Ma dopo un momento di riflessione soggiunse: “Che cosa vuol dire

‘addomesticare’?”

[…]

“È una cosa da molto dimenticata. Vuol dire ‘creare dei legami’…”.

“Creare dei legami?”

“Certo”, disse la volpe. “Tu, fino ad ora, per me non sei che un ragazzino uguale a centomila ragazzini. E non ho bisogno di te. E neppure tu hai bisogno di me. Io non sono per te che una volpe uguale a centomila volpi. Ma se tu mi addomestichi, avremo bisogno l’uno dell’altro. Tu sarai per me unico al mondo, e io sarò per te

unica al mondo”.

[…]

La volpe tacque e guardò a lungo il Piccolo Principe:

“Per favore… addomesticami”, disse.

“Volentieri”, rispose il Piccolo Principe, “ma non ho molto tempo, però. Ho da scoprire degli

amici e da conoscere molte cose”.

“Non si conoscono che le cose che si addomesticano”, disse la volpe. “Gli uomini non hanno più

tempo per conoscere nulla. Comprano dai mercanti le cose già fatte. Ma siccome non esistono

mercanti di amici, gli uomini non hanno più amici. Se tu vuoi un amico, addomesticami!”.

“Che bisogna fare?”, domandò il Piccolo Principe.

“Bisogna essere molto pazienti”, rispose la volpe. “In principio tu ti sederai un po’ lontano da me, così, nell’erba. Io ti guarderò con la cosa dell’occhio e tu non dirai nulla. Le parole sono una fonte di malintesi. Ma ogni giorno tu potrai sederti un po’ più vicino…”.

Il Piccolo Principe ritornò l’indomani.

“Sarebbe stato meglio ritornare alla stessa ora”, disse la volpe. “Se tu vieni, per esempio, tutti i pomeriggi alle quattro, dalle tre io comincerò a essere felice. Col passare dell’ora aumenterà la mia felicità. Quando saranno le quattro, incomincerò ad agitarmi e ad inquietarmi; scoprirò il prezzo della felicità. Ma se tu vieni non si sa quando, io non saprò mai a che ora prepararmi il cuore… ci vogliono i riti”.

[…]

Così il Piccolo Principe addomesticò la volpe. E quando l’ora della partenza fu vicina:

[…]

“Addio”, disse la volpe. “Ecco il mio segreto. È molto semplice: non si vede bene che col cuore.

L’essenziale è invisibile agli occhi”.

“L’essenziale è invisibile agli occhi”, ripeté il Piccolo Principe, per ricordarselo.
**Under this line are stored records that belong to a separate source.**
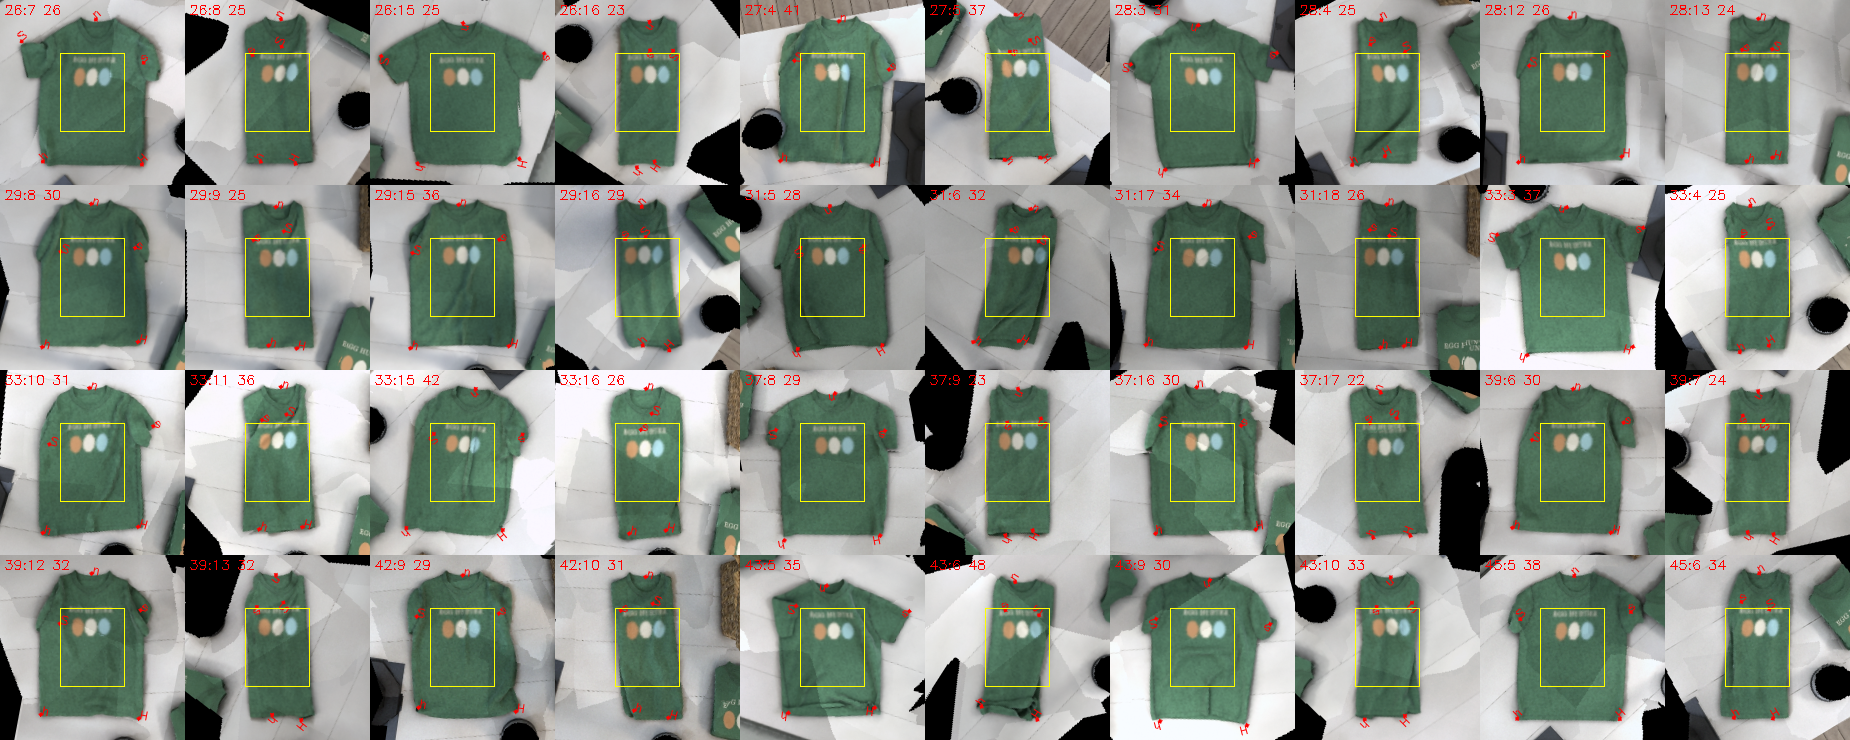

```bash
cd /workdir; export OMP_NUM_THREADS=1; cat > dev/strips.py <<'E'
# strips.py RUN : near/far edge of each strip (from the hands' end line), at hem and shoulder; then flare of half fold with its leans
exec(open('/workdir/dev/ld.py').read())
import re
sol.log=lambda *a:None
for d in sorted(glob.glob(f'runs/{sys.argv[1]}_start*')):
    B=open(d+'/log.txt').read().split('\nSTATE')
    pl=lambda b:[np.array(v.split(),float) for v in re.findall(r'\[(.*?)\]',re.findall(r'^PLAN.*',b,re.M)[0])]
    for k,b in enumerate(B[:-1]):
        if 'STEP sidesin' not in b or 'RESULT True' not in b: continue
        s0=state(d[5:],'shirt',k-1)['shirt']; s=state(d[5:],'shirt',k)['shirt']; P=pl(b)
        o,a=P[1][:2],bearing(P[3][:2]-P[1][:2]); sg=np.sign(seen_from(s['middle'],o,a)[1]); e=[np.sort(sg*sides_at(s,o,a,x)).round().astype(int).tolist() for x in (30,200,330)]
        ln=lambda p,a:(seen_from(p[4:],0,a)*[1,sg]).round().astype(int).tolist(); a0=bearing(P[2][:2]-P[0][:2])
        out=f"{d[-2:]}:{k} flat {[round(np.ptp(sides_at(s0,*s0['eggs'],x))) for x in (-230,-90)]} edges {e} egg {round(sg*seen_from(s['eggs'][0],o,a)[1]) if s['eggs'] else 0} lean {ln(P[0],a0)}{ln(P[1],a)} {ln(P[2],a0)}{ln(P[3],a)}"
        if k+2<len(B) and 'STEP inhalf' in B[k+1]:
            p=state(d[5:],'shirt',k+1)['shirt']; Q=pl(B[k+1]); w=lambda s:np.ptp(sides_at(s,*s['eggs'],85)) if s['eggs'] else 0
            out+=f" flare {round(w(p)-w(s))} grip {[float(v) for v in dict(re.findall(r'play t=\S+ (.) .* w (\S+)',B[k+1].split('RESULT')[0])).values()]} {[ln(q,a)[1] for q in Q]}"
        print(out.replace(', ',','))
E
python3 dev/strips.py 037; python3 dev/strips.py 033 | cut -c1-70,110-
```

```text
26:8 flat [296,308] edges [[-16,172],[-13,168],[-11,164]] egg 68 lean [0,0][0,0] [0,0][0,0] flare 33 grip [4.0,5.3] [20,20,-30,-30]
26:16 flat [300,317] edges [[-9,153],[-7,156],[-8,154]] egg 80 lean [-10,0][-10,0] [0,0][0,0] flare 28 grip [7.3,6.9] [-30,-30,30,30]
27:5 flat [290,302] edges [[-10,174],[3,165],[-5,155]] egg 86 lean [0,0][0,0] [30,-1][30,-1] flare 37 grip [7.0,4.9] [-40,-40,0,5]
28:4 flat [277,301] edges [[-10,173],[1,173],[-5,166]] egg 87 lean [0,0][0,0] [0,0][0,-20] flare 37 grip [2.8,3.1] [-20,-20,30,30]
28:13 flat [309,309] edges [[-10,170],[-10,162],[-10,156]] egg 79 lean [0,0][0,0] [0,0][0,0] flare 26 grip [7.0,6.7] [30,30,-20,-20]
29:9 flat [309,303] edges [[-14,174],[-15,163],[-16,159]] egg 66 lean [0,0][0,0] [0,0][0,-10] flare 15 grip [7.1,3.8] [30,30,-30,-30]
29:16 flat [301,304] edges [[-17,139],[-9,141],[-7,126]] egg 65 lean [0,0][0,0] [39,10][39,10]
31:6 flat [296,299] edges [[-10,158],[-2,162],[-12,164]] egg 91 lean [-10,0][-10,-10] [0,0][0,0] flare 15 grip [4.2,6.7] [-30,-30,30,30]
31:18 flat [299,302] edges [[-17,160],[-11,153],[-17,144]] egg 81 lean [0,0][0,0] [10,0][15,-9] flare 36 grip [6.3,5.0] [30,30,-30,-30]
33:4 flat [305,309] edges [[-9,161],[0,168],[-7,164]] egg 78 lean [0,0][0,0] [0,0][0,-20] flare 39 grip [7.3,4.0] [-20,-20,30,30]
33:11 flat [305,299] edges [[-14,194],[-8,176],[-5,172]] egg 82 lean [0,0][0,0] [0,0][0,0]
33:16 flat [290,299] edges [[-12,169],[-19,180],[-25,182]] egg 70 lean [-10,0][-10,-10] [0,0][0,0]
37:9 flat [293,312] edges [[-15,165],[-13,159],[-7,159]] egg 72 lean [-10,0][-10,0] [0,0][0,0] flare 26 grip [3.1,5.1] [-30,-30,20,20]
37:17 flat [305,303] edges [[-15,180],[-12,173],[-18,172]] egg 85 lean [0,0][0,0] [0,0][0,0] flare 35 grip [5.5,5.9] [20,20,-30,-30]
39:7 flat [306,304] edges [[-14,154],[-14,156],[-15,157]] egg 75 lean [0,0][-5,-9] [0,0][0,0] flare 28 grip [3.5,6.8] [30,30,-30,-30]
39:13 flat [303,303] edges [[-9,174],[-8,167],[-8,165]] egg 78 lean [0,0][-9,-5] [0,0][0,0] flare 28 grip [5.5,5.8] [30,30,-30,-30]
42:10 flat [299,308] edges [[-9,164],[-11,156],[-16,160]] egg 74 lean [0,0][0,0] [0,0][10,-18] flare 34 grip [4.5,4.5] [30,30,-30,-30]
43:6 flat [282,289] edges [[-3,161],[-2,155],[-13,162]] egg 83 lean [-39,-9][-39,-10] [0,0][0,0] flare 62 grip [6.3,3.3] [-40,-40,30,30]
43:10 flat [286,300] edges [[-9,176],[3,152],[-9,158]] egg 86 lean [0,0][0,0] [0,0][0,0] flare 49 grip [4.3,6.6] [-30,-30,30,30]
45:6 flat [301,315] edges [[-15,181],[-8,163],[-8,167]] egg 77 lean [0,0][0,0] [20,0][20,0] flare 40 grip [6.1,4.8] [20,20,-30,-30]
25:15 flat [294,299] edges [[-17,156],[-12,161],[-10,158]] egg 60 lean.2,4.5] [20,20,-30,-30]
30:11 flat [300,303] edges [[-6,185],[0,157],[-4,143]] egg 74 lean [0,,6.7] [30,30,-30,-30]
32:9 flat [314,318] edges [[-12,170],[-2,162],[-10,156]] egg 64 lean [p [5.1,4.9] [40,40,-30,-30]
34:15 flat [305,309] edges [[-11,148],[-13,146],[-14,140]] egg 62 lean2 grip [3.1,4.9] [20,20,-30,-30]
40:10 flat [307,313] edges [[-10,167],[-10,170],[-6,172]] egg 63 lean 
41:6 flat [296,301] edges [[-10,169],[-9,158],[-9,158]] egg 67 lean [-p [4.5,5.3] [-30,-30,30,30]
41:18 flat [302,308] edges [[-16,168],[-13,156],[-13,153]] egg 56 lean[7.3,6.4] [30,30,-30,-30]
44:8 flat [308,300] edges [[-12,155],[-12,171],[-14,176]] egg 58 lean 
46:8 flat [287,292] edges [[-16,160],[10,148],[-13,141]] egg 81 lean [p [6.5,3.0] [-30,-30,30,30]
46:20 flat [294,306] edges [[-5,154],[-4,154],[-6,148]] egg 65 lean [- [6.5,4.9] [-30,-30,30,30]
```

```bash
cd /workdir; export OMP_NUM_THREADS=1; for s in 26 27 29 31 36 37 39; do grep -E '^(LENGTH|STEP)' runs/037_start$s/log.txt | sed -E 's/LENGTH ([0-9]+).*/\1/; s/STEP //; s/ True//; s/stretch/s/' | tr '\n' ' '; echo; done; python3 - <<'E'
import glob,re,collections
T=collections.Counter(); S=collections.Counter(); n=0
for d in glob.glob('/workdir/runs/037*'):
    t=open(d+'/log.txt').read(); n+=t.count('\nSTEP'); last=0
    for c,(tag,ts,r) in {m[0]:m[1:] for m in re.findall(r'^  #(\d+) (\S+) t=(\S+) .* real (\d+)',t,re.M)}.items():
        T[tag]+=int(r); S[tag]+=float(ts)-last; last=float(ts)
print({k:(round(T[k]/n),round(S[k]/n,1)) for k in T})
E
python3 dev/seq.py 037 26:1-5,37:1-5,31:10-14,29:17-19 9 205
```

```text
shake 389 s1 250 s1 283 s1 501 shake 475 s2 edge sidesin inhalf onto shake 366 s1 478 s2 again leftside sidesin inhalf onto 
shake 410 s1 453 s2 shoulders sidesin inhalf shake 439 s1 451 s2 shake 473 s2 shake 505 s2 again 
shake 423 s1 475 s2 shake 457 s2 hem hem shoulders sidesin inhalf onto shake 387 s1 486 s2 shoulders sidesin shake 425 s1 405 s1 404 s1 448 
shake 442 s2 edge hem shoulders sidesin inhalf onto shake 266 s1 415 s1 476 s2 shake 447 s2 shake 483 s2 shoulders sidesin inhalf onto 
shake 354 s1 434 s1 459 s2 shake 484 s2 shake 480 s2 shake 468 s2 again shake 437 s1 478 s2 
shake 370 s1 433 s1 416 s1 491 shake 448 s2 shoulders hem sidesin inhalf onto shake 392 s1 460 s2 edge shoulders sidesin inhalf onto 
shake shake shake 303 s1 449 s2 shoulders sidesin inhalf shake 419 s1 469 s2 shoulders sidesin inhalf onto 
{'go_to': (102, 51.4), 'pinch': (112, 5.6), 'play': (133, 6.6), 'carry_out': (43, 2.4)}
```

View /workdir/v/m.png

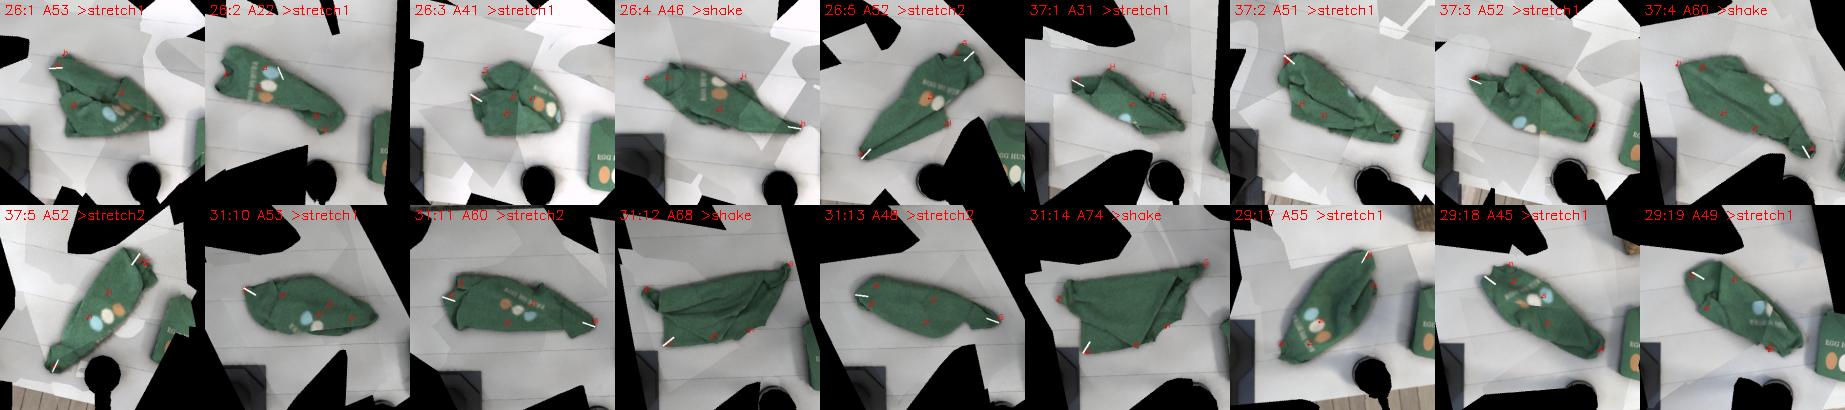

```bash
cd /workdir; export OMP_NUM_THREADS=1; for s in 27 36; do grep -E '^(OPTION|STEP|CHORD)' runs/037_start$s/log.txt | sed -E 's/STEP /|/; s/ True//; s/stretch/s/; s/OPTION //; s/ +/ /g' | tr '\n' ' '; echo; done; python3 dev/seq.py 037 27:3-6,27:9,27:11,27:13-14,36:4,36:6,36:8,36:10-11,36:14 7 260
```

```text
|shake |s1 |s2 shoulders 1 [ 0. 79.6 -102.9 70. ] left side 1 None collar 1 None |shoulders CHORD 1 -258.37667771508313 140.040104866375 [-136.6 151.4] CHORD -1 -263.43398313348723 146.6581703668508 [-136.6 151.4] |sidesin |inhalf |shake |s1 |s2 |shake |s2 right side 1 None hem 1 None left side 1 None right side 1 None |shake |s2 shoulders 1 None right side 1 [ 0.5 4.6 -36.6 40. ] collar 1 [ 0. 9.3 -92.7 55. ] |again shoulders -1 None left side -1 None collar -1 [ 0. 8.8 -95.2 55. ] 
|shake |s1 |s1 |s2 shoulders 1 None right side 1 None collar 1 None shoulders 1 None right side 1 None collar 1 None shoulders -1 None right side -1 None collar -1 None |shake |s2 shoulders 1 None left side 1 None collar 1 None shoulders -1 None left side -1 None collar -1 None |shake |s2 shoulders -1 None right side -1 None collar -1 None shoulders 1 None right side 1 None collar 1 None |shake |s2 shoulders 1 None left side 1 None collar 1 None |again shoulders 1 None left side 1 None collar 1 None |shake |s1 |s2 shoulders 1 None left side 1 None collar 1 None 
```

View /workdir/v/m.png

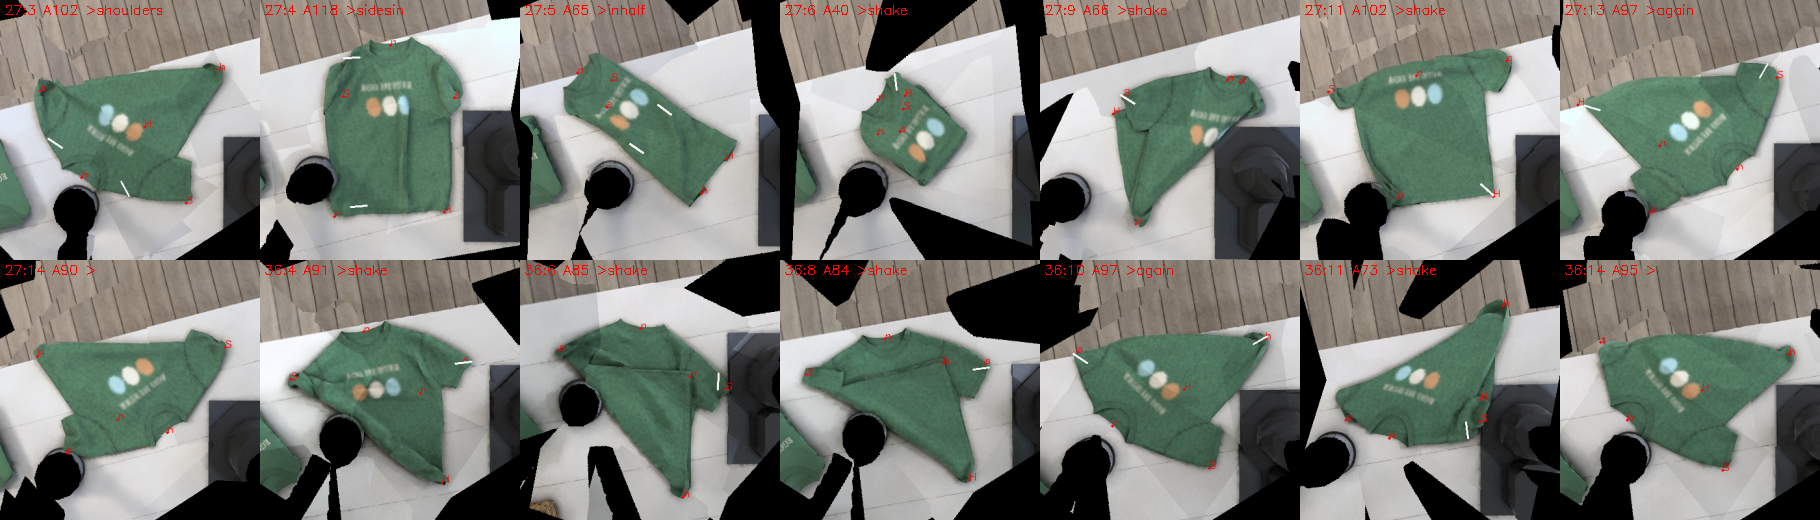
“È il tempo che tu hai perduto per la tua rosa, che ha fatto la tua rosa così importante”.

“È il tempo che ho perduto per la mia rosa…”, sussurrò il Piccolo Principe per ricordarselo.

“Gli uomini hanno dimenticato questa verità. Ma tu non la devi dimenticare. Tu diventi responsabile per sempre di quello che hai addomesticato. Tu sei

responsabile della tua rosa…”.

“Io sono responsabile della mia rosa…”, ripeté il Piccolo Principe per ricordarselo.